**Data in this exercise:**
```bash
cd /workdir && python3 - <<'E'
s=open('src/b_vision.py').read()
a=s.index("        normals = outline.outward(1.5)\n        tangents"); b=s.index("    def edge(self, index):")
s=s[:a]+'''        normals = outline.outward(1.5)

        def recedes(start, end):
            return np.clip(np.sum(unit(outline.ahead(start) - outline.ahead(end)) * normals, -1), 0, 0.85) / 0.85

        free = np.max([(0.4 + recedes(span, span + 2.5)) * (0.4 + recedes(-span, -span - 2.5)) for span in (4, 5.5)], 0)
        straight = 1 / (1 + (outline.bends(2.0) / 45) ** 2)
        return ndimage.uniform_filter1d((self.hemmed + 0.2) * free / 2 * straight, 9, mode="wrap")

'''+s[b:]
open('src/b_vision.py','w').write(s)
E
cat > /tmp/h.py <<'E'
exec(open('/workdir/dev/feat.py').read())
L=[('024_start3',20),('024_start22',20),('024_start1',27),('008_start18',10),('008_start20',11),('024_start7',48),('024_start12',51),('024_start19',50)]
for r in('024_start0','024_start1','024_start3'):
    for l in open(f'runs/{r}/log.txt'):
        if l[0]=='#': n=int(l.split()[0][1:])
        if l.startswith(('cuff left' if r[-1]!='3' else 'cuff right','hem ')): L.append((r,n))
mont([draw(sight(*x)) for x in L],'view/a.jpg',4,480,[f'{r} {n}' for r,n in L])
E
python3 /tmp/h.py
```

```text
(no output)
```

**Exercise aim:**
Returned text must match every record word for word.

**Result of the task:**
```bash
cd /workdir && python3 - <<'E'
s=open('src/b_vision.py').read()
a=s.index("        normals = outline.outward(1.5)\n        tangents"); b=s.index("    def edge(self, index):")
s=s[:a]+'''        normals = outline.outward(1.5)

        def recedes(start, end):
            return np.clip(np.sum(unit(outline.ahead(start) - outline.ahead(end)) * normals, -1), 0, 0.85) / 0.85

        free = np.max([(0.4 + recedes(span, span + 2.5)) * (0.4 + recedes(-span, -span - 2.5)) for span in (4, 5.5)], 0)
        straight = 1 / (1 + (outline.bends(2.0) / 45) ** 2)
        return ndimage.uniform_filter1d((self.hemmed + 0.2) * free / 2 * straight, 9, mode="wrap")

'''+s[b:]
open('src/b_vision.py','w').write(s)
E
cat > /tmp/h.py <<'E'
exec(open('/workdir/dev/feat.py').read())
L=[('024_start3',20),('024_start22',20),('024_start1',27),('008_start18',10),('008_start20',11),('024_start7',48),('024_start12',51),('024_start19',50)]
for r in('024_start0','024_start1','024_start3'):
    for l in open(f'runs/{r}/log.txt'):
        if l[0]=='#': n=int(l.split()[0][1:])
        if l.startswith(('cuff left' if r[-1]!='3' else 'cuff right','hem ')): L.append((r,n))
mont([draw(sight(*x)) for x in L],'view/a.jpg',4,480,[f'{r} {n}' for r,n in L])
E
python3 /tmp/h.py
```

```text
(no output)
```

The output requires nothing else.